China’s monthly iron ore imports (million tonnes)
China Iron Ore Total Ports Stock (10000 Metric Tons)
Supply increases from majors
The supply side has remained firm so far this year. Rio Tinto ( RIO ), the world’s largest iron ore producer, reported a better-than-expected 15.4% improvement in Q1 iron ore exports from Western Australia, a record for the quarter, as production increased at its Gudai-Darri mine. Its Pilbara operations produced 79.3 million tonnes of iron ore in Q1 2023, up 11% from Q1 2022.
Also, Vale SA ( VALE ) reported a 5.8% year-on-year increase in Q1 iron ore production due to strong performance at S11D. The company produced 66.77 million tonnes of iron ore in the first three months of 2023.
Meanwhile, BHP ( BHP ) maintained its iron ore production guidance of 249 million to 260 million tonnes for the full year, reaching 191.7 million tonnes of iron ore year-to-date, with the March quarter contributing 59.8 million tonnes.
Government inspection may control prices
Iron ore’s sharp price moves have drawn scrutiny and warnings from regulators.
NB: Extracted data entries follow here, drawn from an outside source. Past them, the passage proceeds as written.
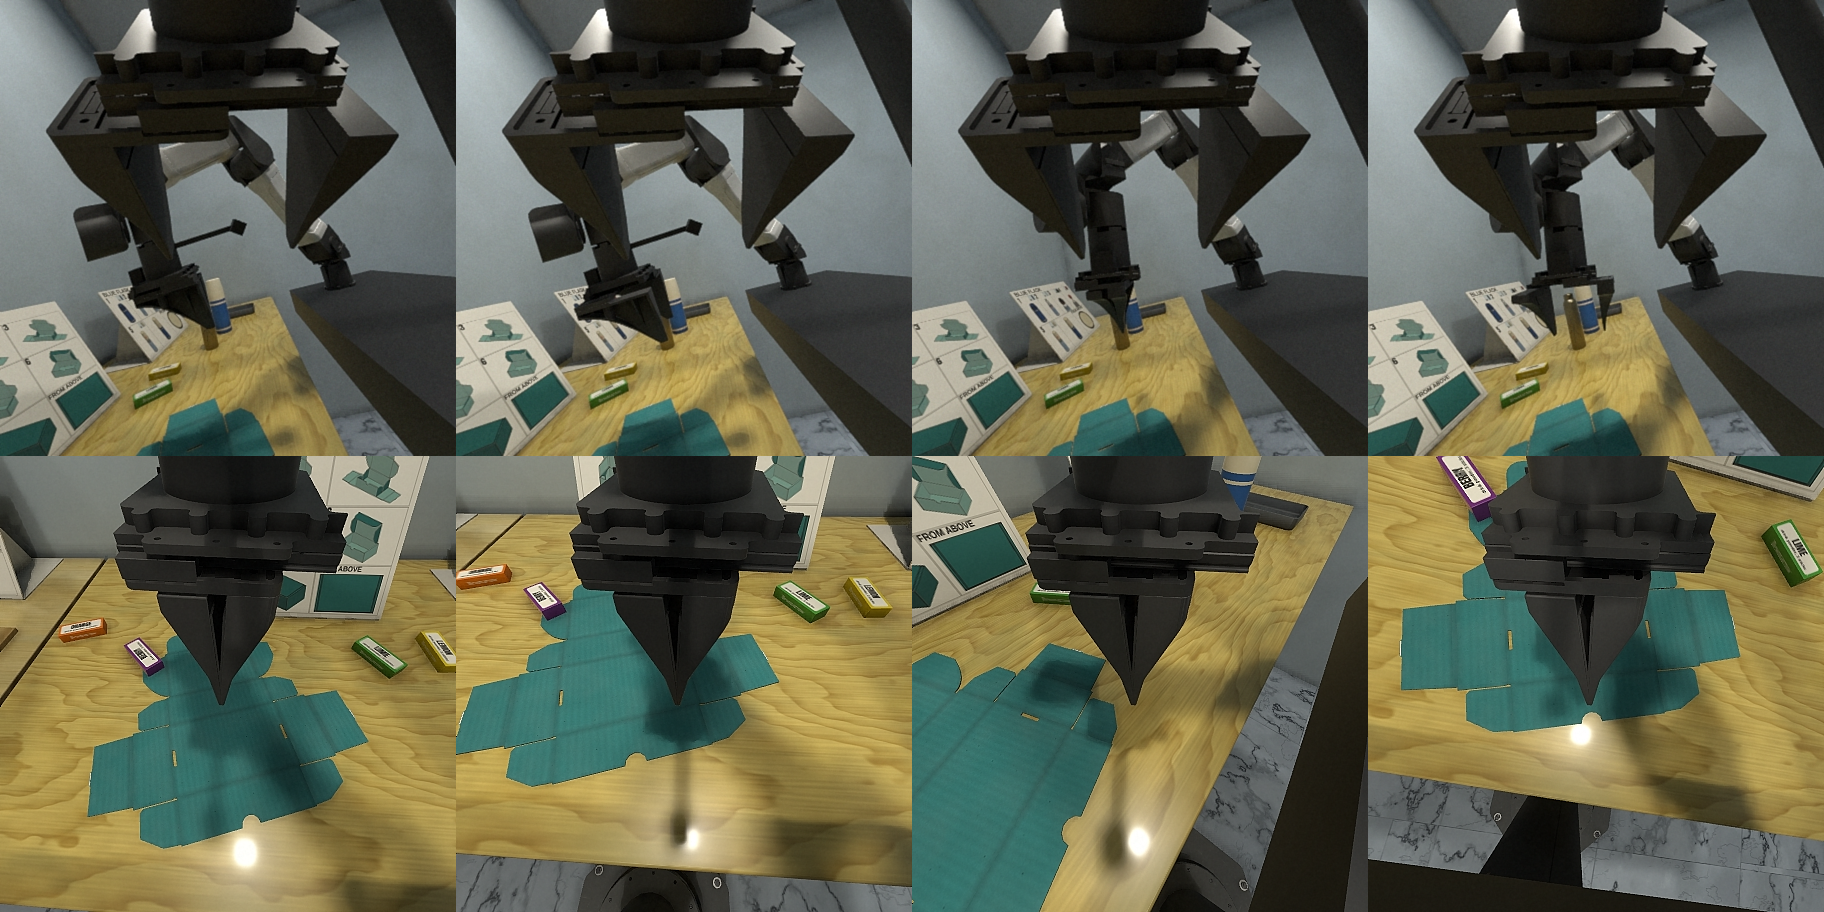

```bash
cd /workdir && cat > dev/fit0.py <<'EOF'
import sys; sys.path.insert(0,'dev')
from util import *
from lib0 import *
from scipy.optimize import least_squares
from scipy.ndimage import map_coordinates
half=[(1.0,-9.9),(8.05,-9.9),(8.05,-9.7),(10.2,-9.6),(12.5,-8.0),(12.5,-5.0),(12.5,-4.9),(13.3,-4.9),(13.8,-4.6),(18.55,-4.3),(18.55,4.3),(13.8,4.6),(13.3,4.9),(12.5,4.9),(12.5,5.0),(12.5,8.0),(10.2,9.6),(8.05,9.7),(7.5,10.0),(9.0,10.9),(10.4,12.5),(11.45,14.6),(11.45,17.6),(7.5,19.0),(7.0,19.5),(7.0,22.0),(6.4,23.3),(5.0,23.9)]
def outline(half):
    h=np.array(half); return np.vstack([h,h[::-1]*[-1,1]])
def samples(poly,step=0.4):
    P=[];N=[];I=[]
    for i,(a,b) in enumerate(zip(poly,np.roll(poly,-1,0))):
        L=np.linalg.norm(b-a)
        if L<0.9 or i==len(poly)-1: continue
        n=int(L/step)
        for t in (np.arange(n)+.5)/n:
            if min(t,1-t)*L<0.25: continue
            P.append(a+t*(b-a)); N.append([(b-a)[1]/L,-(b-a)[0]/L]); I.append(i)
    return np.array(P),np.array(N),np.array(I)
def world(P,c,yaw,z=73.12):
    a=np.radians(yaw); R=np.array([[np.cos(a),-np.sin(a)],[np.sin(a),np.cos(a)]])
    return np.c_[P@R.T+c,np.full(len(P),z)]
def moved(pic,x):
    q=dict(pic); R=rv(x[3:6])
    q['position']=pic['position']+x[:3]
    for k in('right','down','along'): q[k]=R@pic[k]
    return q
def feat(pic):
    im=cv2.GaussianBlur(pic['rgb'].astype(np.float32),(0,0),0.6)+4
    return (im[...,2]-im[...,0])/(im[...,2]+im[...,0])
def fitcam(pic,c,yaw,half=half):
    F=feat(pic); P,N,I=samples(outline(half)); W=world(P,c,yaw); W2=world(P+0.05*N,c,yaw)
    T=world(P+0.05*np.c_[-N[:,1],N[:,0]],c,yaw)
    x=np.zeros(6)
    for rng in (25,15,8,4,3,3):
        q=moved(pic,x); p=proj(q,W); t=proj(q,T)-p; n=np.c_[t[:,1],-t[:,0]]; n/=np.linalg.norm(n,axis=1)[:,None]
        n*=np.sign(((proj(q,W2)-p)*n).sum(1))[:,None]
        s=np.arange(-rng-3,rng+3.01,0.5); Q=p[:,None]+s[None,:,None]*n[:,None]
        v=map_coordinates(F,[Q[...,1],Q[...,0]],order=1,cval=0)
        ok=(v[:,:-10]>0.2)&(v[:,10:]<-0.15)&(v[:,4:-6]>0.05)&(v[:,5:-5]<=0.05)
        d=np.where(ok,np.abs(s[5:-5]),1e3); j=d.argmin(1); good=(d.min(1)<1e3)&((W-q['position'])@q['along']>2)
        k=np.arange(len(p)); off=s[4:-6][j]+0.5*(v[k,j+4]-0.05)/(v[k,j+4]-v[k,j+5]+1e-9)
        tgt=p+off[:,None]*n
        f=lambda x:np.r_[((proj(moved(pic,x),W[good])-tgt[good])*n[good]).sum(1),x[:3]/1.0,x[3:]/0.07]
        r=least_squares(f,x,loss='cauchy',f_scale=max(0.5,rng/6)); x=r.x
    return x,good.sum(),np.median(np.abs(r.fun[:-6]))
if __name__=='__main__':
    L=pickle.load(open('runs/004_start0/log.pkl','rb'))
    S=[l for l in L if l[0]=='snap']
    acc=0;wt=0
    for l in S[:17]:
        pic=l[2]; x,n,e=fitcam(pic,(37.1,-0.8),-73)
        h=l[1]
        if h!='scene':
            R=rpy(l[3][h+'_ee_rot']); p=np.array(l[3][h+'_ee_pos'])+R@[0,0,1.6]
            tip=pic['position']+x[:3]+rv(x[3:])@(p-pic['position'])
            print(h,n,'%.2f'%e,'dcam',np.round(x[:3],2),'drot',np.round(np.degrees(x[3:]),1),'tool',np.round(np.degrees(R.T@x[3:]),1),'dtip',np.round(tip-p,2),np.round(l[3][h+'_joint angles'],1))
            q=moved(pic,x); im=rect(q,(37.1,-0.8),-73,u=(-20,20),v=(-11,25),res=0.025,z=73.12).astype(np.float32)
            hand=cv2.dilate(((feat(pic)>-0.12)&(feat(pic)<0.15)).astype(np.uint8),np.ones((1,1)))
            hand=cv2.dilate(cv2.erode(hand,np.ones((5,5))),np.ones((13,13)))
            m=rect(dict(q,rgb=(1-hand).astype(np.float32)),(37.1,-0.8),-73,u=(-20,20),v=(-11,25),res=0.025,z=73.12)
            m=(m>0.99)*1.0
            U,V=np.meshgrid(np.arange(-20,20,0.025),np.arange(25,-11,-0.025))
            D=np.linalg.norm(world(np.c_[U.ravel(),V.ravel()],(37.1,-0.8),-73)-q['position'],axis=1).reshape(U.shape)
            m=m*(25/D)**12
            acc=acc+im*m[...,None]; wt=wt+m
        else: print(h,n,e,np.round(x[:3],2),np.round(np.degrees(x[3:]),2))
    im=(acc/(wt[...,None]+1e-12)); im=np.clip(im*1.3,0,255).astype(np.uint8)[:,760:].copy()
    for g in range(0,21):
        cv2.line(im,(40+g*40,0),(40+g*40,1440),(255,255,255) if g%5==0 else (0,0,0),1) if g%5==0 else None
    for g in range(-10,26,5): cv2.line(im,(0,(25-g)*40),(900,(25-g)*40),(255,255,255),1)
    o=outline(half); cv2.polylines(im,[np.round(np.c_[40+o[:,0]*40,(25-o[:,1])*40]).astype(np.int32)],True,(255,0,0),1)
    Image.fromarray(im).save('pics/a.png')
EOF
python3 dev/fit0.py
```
The National Development and Reform Commission (NDRC) last month said it would closely monitor the dynamics of the iron ore market and take steps to curb price hikes. Since the beginning of the year, the NDRC and other authorities have improved joint supervision and regulation of the iron ore market to curb price gouging, excessive speculation and illegal activities.
Earlier, government interventions to calm markets included suppressing trade and ordering steel capacity cuts. If we see similar measures being used again, this could add further negative pressure to our outlook.
We believe the short-term outlook for iron ore is less bearish, with sluggish demand from China suggesting prices should stay low. We expect prices to average $100/t in Q4 and $106/t in 2023, and prices will remain volatile as the market continues to respond to any policy changes by the Chinese government.